2013-01-10

Numéro spécial - Avant propos


Deuxième marée


En 2012, vingt auteurs taiwanais se rendent officiellement pour la première fois au Festival de la BD d’Angoulême pour y représenter leur pays, invité d’honneur. 

En 2013, une deuxième délégation de huit auteurs taiwanais marche sur leurs pas. 

En ce XXIème siècle, on serait tenté de dire que la Terre est redevenue plate. Toutes les informations nous paraissent accessibles, mais en réalité, cela n’est pas si évident. 

Concernant les bandes dessinées asiatiques, la France et l’Europe sont drainées presque exclusivement par la production japonaise. Le seul mot « manga » en est la preuve. Les œuvres venues d’autres pays asiatiques se font rares sur le marché européen. La réciproque est également valable : les connaissances en matière de BD françaises et européennes de la part du lectorat taiwanais ont encore pour limite Les aventures de Tintin. Seuls les lecteurs les plus férus connaissent Moebius et Enki Bilal.

Les échanges en matière de bandes dessinées sont comme un retour au temps des grandes explorations maritimes : on avance à tâtons vers l’inconnu, un inconnu où tout paraît possible.
Les huit auteurs invités cette année représentent le courant artistique des mangas taiwanais de ces dernières années.
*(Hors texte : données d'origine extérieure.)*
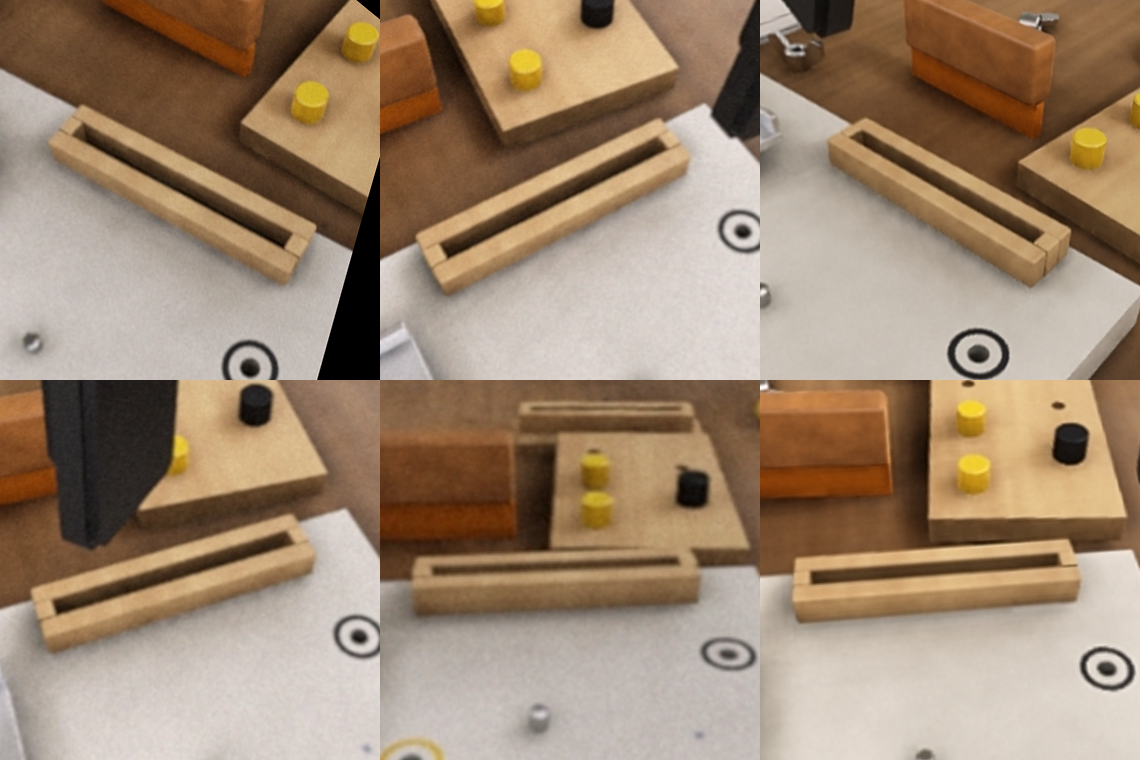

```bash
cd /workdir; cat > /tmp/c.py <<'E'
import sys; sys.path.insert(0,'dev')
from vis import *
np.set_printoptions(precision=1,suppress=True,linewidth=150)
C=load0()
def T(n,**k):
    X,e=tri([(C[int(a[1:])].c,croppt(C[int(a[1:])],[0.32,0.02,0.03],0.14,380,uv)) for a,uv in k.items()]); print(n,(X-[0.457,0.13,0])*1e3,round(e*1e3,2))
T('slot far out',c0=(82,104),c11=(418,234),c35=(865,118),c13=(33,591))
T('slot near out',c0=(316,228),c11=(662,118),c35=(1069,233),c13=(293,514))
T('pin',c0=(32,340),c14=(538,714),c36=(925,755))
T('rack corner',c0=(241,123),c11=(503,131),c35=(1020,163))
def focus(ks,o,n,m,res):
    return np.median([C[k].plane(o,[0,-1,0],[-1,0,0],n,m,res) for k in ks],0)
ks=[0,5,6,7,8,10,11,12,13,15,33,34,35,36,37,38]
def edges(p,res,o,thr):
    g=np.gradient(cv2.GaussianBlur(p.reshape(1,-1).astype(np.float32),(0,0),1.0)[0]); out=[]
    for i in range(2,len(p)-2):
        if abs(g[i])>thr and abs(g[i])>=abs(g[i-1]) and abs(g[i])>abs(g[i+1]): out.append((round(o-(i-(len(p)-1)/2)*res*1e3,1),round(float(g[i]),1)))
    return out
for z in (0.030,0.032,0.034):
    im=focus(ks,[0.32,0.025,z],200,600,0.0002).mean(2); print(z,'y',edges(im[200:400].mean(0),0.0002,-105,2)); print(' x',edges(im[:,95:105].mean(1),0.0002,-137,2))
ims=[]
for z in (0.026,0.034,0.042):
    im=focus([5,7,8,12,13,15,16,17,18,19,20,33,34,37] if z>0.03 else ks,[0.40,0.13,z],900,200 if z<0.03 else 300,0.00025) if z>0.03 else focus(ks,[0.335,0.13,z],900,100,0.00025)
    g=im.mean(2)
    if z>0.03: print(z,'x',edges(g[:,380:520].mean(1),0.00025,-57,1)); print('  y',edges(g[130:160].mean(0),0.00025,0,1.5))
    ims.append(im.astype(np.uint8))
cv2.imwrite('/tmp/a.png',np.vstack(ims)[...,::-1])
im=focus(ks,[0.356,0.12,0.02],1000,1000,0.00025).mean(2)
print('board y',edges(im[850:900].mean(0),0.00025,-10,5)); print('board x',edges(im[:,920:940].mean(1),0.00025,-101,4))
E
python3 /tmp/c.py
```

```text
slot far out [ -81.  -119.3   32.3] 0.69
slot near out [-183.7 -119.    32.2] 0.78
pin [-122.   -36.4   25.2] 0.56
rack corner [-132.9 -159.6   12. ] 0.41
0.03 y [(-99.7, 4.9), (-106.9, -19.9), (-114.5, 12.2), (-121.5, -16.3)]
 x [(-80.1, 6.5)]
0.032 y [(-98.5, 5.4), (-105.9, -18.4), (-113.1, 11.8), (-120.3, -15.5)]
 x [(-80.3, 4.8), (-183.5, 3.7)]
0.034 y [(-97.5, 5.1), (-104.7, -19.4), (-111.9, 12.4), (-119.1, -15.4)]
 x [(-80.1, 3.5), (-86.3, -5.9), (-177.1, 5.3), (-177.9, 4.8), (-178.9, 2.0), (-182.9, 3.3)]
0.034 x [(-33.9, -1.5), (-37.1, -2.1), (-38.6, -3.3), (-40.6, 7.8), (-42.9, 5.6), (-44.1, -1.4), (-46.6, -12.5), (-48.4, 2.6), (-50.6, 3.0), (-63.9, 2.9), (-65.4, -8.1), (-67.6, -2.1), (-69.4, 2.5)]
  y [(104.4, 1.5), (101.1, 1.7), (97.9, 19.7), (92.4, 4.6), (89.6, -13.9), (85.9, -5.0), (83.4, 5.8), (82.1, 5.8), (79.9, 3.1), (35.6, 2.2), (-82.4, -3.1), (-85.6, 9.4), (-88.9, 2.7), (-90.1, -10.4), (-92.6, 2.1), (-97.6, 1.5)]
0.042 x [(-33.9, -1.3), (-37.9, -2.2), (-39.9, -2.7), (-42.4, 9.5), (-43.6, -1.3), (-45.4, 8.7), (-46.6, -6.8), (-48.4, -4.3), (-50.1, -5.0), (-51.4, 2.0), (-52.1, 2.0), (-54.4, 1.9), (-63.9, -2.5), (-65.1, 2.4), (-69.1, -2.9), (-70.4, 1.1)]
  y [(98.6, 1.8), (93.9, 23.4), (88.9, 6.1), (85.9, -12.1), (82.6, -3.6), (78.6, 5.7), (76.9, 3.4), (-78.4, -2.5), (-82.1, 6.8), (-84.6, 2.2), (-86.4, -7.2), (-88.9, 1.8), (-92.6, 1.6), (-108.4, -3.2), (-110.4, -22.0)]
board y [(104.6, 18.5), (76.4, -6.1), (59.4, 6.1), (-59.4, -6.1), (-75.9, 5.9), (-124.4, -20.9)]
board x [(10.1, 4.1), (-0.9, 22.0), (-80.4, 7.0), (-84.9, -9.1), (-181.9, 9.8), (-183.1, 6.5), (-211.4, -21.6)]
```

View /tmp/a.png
Ah Tui, au style très personnel et riche d’une expérience confirmée dans la BD, se lance dans les expositions artistique de la création de figurines. Chang Sheng, qui avait embrassé une carrière dans le monde de la publicité, s’est reconverti dans la BD ; il s’est essayé à de nombreux domaines liés à la création des oeuvres d'art, i.e. peinture, sculpture, etc...
Hsien-Tsung Chou publie en série de mangas dans des revues spécialisées ; il provoque joie et rires chez les enfants à travers ses Guerriers d’Origami. Nicky Lee fait entrer le monde de la mode dans l’univers des mangas pour jeunes filles. Quant à Min-Xuan Lin, elle donne au club du lycée une ambiance de marché de nuit.

Les trois plus jeunes auteurs invités ont été révélés par des dōjinshi (revues de cercle) ou se sont faits connaître par le biais de marchés de créateurs. D’une moyenne d’âge inférieure à trente ans, certains sont encore étudiants. Que ce soit par un style narratif propre ou par la qualité de leurs albums reliés, ils ont tous un petit quelque chose qui les rend si différents. M2 a choisi pour thème des histoires homosexuelles de la dynastie Qing ; Chiyou a opté pour la mise en parallèle des courbes féminines et de l’architecture ; quant à Ahn Zhe, qui a passé avec brio les sélections au Concours Jeunes Talents d’Angoulême, il se démarque par un coup de crayon hors du commun.

Chacun de ces huit invités a su développer un style et une apparence personnels.

Grâce à cette seconde marée d’artistes, vont pouvoir se poursuivre les échanges initiés dans le passé. Ces échanges, ouvriront-ils l'esprit des créateurs? Ou bien raviveront-ils la passion des lecteurs? Ou encore représenteront-ils par leur richesse une mine d’or pour les éditeurs et pour les amateurs d'art.

En tout cas, nous nous réjouissons de ces futures rencontres et espérons en partager les fruits.